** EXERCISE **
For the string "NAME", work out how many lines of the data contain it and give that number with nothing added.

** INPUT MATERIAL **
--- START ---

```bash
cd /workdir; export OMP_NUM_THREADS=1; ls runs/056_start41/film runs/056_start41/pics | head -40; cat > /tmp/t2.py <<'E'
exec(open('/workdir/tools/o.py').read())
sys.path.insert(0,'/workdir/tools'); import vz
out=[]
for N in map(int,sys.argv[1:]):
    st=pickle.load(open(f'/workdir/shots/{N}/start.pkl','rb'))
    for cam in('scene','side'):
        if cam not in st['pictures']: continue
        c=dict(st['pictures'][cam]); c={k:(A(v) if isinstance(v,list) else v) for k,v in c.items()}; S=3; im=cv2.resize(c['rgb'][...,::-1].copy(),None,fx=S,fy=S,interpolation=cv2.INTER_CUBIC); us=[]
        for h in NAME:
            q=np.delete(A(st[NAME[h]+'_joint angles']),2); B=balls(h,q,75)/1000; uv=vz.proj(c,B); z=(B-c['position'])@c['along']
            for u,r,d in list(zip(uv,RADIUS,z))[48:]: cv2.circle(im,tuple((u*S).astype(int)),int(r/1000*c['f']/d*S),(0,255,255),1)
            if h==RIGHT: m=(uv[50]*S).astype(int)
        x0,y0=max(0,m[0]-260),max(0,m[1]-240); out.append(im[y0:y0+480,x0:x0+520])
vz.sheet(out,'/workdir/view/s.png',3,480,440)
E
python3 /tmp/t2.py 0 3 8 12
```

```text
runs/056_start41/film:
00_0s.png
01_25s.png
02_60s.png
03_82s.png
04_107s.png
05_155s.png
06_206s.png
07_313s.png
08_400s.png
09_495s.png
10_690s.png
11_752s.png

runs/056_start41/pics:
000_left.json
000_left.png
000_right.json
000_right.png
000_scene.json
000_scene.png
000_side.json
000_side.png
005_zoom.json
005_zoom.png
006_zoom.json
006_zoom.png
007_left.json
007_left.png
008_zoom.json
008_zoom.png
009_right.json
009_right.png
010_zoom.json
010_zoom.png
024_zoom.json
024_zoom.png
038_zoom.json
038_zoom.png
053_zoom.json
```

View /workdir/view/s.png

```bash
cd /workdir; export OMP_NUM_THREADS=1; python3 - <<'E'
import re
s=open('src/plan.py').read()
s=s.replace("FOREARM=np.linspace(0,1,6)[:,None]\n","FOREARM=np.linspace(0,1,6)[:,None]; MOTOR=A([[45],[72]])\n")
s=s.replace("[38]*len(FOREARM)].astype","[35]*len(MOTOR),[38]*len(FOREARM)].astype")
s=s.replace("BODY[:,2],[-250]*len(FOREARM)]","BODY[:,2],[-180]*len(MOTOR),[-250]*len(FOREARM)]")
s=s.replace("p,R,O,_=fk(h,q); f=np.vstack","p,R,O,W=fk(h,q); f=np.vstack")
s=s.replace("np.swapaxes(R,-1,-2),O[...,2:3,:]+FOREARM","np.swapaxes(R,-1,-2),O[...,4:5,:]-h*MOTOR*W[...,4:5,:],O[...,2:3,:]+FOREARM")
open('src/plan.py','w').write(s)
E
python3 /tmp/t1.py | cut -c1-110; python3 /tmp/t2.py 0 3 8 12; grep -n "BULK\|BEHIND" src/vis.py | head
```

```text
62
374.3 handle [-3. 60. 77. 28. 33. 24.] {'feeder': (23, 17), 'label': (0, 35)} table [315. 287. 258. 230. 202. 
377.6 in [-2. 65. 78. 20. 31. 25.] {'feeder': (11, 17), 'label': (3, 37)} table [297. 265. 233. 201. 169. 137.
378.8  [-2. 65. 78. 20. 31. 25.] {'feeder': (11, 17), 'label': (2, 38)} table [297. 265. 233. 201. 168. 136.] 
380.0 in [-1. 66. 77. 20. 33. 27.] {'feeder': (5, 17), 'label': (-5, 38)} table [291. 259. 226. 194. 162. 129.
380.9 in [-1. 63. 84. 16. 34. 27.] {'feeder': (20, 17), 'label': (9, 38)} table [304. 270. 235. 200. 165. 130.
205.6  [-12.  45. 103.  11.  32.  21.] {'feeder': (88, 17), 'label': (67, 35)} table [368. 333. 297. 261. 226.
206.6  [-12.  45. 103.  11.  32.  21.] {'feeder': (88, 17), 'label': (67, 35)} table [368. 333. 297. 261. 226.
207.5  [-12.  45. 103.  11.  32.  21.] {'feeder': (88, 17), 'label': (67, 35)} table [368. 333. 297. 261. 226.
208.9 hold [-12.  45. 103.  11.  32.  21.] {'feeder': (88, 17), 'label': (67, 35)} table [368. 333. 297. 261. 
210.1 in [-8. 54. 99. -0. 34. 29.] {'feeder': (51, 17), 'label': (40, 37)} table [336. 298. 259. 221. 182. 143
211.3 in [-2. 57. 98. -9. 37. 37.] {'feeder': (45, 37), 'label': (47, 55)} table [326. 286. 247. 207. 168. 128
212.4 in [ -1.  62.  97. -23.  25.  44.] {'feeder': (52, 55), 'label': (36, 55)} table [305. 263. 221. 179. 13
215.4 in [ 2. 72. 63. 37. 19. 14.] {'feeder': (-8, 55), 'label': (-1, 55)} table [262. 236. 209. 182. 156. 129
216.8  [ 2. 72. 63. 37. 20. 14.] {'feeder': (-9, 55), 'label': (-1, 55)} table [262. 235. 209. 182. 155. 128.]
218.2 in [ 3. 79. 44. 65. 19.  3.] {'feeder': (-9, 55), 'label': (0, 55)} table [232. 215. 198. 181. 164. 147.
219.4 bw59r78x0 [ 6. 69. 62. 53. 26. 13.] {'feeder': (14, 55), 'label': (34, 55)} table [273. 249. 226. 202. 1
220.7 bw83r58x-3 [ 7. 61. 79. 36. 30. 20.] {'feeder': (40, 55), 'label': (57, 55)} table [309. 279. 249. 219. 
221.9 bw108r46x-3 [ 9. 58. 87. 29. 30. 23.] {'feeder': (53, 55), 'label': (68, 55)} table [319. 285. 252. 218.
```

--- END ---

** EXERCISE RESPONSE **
2